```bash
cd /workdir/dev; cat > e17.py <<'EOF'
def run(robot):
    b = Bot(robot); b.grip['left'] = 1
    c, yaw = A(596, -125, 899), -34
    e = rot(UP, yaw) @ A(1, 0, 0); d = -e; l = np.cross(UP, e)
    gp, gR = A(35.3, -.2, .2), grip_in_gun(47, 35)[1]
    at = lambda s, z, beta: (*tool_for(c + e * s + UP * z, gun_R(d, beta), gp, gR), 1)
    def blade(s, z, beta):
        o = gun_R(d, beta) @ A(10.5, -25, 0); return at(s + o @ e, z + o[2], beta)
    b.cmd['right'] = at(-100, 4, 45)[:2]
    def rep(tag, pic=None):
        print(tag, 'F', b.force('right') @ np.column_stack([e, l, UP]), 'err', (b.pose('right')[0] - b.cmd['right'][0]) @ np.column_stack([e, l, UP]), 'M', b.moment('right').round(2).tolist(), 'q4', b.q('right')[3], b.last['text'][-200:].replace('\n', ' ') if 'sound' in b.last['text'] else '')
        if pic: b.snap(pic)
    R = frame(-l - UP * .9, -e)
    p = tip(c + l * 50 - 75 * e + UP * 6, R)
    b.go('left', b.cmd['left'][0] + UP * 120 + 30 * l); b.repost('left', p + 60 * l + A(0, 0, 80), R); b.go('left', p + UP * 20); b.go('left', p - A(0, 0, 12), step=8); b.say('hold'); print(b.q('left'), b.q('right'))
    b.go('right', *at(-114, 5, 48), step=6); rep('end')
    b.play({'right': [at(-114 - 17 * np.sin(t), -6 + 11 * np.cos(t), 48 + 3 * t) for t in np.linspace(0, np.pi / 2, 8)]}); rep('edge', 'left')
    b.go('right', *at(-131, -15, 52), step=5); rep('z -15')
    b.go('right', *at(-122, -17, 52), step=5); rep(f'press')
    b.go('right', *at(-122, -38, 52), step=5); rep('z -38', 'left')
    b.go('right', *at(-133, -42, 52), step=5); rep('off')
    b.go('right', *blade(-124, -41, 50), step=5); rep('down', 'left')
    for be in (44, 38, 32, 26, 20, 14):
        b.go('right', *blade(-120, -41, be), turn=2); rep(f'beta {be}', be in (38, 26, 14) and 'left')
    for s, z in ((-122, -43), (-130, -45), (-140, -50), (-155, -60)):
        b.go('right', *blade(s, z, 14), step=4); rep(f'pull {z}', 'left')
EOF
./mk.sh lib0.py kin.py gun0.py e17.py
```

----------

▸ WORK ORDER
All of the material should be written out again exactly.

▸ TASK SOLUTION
```bash
cd /workdir/dev; cat > e17.py <<'EOF'
def run(robot):
    b = Bot(robot); b.grip['left'] = 1
    c, yaw = A(596, -125, 899), -34
    e = rot(UP, yaw) @ A(1, 0, 0); d = -e; l = np.cross(UP, e)
    gp, gR = A(35.3, -.2, .2), grip_in_gun(47, 35)[1]
    at = lambda s, z, beta: (*tool_for(c + e * s + UP * z, gun_R(d, beta), gp, gR), 1)
    def blade(s, z, beta):
        o = gun_R(d, beta) @ A(10.5, -25, 0); return at(s + o @ e, z + o[2], beta)
    b.cmd['right'] = at(-100, 4, 45)[:2]
    def rep(tag, pic=None):
        print(tag, 'F', b.force('right') @ np.column_stack([e, l, UP]), 'err', (b.pose('right')[0] - b.cmd['right'][0]) @ np.column_stack([e, l, UP]), 'M', b.moment('right').round(2).tolist(), 'q4', b.q('right')[3], b.last['text'][-200:].replace('\n', ' ') if 'sound' in b.last['text'] else '')
        if pic: b.snap(pic)
    R = frame(-l - UP * .9, -e)
    p = tip(c + l * 50 - 75 * e + UP * 6, R)
    b.go('left', b.cmd['left'][0] + UP * 120 + 30 * l); b.repost('left', p + 60 * l + A(0, 0, 80), R); b.go('left', p + UP * 20); b.go('left', p - A(0, 0, 12), step=8); b.say('hold'); print(b.q('left'), b.q('right'))
    b.go('right', *at(-114, 5, 48), step=6); rep('end')
    b.play({'right': [at(-114 - 17 * np.sin(t), -6 + 11 * np.cos(t), 48 + 3 * t) for t in np.linspace(0, np.pi / 2, 8)]}); rep('edge', 'left')
    b.go('right', *at(-131, -15, 52), step=5); rep('z -15')
    b.go('right', *at(-122, -17, 52), step=5); rep(f'press')
    b.go('right', *at(-122, -38, 52), step=5); rep('z -38', 'left')
    b.go('right', *at(-133, -42, 52), step=5); rep('off')
    b.go('right', *blade(-124, -41, 50), step=5); rep('down', 'left')
    for be in (44, 38, 32, 26, 20, 14):
        b.go('right', *blade(-120, -41, be), turn=2); rep(f'beta {be}', be in (38, 26, 14) and 'left')
    for s, z in ((-122, -43), (-130, -45), (-140, -50), (-155, -60)):
        b.go('right', *blade(s, z, 14), step=4); rep(f'pull {z}', 'left')
EOF
./mk.sh lib0.py kin.py gun0.py e17.py
```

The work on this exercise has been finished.